On one level this memoir is a critique on Christian leadership in the 21st century. True Christian leadership doesn’t just happen, but evolves over time and experience. By means of stories and reflections, critical engagement with the world’s and his own ideas, Bp Richard shows us what such leadership can look like. Projects that involve social justice issues take time and patience, as well as hands-on commitment. Christian leaders need not only a moral compass and instinctive bias to the poor and marginalised, but courage and ability to take risks - to speak out publicly when needed.  Though subtle in his thinking, Bp Richard is often much more interested in getting to the point and acting from this place, rather than 'navel gazing.' He is a straight shooter, but ‘prepared to win some, lose some’. A good Christian leader he tells us, like any leader, needs effective communication skills and an ability to work in a team. He or she needs to be grappling with contemporary issues and listening to people all the time. Most importantly Christian leaders need imagination and times of deep reflection and prayer, because at the heart of all this type of leadership is Christ and the Gospels.

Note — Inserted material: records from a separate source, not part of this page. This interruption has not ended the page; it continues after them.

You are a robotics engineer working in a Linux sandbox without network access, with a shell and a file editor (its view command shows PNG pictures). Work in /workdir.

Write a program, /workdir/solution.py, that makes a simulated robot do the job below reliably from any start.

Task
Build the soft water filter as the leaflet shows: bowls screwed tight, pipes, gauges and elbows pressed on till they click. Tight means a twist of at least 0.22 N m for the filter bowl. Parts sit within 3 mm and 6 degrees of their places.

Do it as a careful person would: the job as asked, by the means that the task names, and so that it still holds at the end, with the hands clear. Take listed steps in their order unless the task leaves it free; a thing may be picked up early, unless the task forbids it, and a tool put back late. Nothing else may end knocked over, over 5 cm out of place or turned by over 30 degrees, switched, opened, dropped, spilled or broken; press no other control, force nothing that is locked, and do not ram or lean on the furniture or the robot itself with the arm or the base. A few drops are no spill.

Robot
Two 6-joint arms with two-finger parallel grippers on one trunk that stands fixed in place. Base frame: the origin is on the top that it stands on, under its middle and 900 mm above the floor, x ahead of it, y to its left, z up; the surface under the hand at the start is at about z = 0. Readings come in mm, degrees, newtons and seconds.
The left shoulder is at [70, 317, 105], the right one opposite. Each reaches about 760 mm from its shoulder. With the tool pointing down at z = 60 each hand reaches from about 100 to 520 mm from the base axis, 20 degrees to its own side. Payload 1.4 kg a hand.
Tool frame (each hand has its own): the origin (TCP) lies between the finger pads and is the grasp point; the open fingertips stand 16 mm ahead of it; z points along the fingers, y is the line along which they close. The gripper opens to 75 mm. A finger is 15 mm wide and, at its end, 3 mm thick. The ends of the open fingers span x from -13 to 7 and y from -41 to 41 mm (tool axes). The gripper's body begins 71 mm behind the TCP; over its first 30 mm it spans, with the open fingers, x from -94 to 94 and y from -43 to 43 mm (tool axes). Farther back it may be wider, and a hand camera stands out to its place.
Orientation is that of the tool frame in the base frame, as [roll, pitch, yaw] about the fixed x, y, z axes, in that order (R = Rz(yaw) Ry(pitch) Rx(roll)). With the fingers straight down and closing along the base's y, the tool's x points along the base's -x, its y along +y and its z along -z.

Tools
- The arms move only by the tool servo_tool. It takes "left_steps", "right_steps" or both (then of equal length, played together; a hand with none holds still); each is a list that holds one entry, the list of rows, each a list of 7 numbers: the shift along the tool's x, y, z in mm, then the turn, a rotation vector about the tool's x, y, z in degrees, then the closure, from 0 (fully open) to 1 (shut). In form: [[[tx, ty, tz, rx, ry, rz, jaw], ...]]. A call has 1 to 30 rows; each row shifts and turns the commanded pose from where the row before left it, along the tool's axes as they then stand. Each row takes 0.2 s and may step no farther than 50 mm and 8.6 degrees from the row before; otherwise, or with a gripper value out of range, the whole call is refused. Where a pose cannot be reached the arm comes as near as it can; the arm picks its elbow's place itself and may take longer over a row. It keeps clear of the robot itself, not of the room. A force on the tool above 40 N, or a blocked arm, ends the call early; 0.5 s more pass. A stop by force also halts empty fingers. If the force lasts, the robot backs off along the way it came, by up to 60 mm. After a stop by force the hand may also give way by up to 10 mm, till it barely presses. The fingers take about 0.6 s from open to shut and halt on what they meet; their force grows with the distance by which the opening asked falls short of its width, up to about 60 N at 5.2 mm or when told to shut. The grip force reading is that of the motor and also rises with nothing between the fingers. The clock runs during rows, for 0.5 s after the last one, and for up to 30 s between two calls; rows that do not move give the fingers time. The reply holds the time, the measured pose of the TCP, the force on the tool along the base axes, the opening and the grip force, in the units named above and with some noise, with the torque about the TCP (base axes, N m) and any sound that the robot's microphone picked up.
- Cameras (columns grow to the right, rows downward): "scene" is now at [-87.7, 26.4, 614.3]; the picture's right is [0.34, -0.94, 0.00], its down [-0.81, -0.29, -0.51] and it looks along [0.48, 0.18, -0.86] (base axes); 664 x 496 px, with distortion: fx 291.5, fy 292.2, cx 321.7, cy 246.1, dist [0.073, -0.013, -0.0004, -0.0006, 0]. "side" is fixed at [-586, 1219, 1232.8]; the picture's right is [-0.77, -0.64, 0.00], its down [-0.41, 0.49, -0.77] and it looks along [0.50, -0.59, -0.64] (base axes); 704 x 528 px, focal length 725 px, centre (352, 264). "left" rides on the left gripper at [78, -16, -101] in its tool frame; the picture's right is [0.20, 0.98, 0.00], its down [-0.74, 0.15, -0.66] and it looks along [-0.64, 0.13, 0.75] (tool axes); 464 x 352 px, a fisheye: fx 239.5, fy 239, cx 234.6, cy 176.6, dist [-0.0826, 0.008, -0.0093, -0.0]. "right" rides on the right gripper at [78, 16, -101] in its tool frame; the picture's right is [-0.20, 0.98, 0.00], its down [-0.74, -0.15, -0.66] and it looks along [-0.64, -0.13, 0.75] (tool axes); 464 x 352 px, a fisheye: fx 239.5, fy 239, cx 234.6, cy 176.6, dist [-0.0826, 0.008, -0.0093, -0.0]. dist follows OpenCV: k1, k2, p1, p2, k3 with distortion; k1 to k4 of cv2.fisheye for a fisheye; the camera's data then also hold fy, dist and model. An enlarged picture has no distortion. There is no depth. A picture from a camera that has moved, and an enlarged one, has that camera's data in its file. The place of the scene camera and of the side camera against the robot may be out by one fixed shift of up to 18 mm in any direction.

In many ways this is the real strength of the book. The title is a 'plea that the church should slip its moorings’ from a place of comfortable complacency and become part of the challenge to work for a more just, environmentally and ethically aware world. And it’s a plea that is directed as much to bishops and clergy as to laity.

When he came to live in Canberra in 1994, as assistant bishop with responsibility for the church in the wider community, Bp Richard saw this as an opportunity to further this chosen role of hands-on Christian ministry. He gave addresses at conferences and chaired inquiries on the issue of poverty, became chair of the then named Canberra Church of England Girls’ Grammar School and affirmed the place of trade unions in the Patrick Stevedore waterfront dispute in 1998. In 1995 he was shocked to discover that the only Aboriginal Bishop, Arthur Malcolm, had no effective speaking or voting rights at General Synod. In all these areas and more he worked for justice and right relations.  After returning to Auckland in 2000 he has worked on the Royal Commission on Genetic Modification and later on the Advisory Committee on Assisted Reproductive Technology. Once more, as in Canberra, he was called upon publicly to defend his views on homosexuality. And, as in the subsequent debate concerning his views on faith where he was then ‘caricatured’ as being an agnostic and unbeliever, he felt the need to stress that his views are personal, like those of others:
As a bishop of the church I accept the policies and decisions of the Church and live by them…What one can expect is that a bishop will respect the convictions of every person, and ensure that all are included…I lament the immaturity in the church, or any institution if the leadership is prevented from speaking openly lest it cause offence…Clergy and church members need to be mature enough to live with diversity rather than to operate from a mindset that ‘it’s my way, or the high way’.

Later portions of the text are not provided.